Harvey H. Cluff, Atty. Gen., and W. Hal Farr, Asst. Atty. Gen., for the state.

WEBER J., FRICK, J. CORFMAN, C. J., and GIDEON, THURMAN, and FRICK, JJ., WEBER, concurring.

OPINION

WEBER, J.

The defendant appeals from a judgment of conviction in the district court of Salt Lake county on the charge of pandering. The charging part of the information is in substance as follows:

That the said John McCornish, being at the time a bell boy employed in the Wilson Hotel, did then and there willfully, unlawfully, knowingly, and feloniously procure, direct, and send a female person, to wit, Marie Morgan, to room No. 131 of said hotel for the purpose of prostitution with another male person, to wit, Joe Bringhurst, who was then and there occupying said room.
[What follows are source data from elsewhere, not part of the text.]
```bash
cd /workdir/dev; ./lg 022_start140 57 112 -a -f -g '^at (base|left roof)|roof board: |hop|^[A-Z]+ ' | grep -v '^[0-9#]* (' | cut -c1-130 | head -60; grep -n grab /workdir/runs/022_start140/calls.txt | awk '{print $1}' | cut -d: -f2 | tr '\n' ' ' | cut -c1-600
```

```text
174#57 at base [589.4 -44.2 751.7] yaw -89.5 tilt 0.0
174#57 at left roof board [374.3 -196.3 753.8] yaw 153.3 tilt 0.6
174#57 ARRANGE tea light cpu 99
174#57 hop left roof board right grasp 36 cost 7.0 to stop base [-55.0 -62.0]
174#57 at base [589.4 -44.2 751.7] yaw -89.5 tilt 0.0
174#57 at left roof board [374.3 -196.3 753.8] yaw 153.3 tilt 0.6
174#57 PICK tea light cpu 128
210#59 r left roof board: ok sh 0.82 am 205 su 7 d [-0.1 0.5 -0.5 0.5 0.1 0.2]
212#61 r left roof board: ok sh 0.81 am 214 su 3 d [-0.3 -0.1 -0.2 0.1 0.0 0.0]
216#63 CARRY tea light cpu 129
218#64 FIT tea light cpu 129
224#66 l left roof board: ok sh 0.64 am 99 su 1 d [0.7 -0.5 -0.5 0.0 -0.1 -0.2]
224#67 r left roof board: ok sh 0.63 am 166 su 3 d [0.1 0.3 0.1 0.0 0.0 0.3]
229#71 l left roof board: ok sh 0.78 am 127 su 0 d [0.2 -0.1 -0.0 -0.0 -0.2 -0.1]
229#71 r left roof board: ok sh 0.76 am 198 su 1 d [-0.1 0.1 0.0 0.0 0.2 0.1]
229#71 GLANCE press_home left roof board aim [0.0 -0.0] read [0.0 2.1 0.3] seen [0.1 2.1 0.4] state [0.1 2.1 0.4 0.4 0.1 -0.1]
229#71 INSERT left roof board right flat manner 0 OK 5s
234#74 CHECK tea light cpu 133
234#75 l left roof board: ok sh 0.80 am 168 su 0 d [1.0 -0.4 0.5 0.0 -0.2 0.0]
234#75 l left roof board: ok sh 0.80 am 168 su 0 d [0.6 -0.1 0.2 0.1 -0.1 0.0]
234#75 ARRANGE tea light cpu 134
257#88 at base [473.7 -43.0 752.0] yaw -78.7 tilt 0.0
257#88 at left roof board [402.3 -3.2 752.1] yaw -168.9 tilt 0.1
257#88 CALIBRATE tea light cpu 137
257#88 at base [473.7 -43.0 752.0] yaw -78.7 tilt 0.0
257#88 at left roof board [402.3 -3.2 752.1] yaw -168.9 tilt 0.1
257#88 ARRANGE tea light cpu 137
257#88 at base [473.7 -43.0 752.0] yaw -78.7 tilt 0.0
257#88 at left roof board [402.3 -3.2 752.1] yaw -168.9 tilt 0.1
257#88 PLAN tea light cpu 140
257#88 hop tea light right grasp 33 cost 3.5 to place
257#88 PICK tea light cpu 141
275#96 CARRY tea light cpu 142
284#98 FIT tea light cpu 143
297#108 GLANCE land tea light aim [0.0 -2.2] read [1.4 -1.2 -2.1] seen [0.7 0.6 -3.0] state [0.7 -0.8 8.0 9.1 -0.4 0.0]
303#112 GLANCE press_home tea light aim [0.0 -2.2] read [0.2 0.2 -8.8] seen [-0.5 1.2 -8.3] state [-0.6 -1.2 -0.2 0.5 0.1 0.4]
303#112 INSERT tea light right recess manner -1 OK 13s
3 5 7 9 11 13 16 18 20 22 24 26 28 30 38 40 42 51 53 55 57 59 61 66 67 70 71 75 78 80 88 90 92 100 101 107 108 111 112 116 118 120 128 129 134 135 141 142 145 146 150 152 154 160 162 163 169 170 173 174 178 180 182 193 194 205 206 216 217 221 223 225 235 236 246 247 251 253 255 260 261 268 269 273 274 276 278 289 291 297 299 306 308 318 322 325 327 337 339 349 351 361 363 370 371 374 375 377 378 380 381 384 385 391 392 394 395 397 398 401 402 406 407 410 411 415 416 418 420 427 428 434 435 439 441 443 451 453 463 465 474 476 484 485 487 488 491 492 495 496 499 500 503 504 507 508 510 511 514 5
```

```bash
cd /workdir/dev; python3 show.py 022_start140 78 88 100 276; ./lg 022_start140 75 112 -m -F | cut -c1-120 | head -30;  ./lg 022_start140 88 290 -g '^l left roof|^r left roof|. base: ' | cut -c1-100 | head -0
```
To this information defendant interposed a demurrer, alleging that the statute upon which the information is based is null and void, for the reason "that the statute, and such portions of it as relate to the offense described in the information, was not passed in accordance with the requirements of the law." This demurrer was overruled, the ruling is assigned as error, and thereby the validity of that part of chapter 108, Laws 1911, as amended by chapter 6, Laws 1915 (now chapter 25, Comp. Laws 1917), is challenged.

Counsel argue that the portion of the act under which appellant was prosecuted is unconstitutional and void, for the reason that it is in violation of section 23, art. 6, of the Constitution of Utah, which provides that "no bill shall be passed containing more than one subject, which shall be clearly expressed in its title." By chapter 6, Laws 1915, section 3 of chapter 108, Laws 1911, was amended; the title of the amended Act being:

"Receiving Money from Fallen Women. An act to amend Sec. 3, Ch. 108, Laws of Utah 1911, relating to receiving money from fallen women."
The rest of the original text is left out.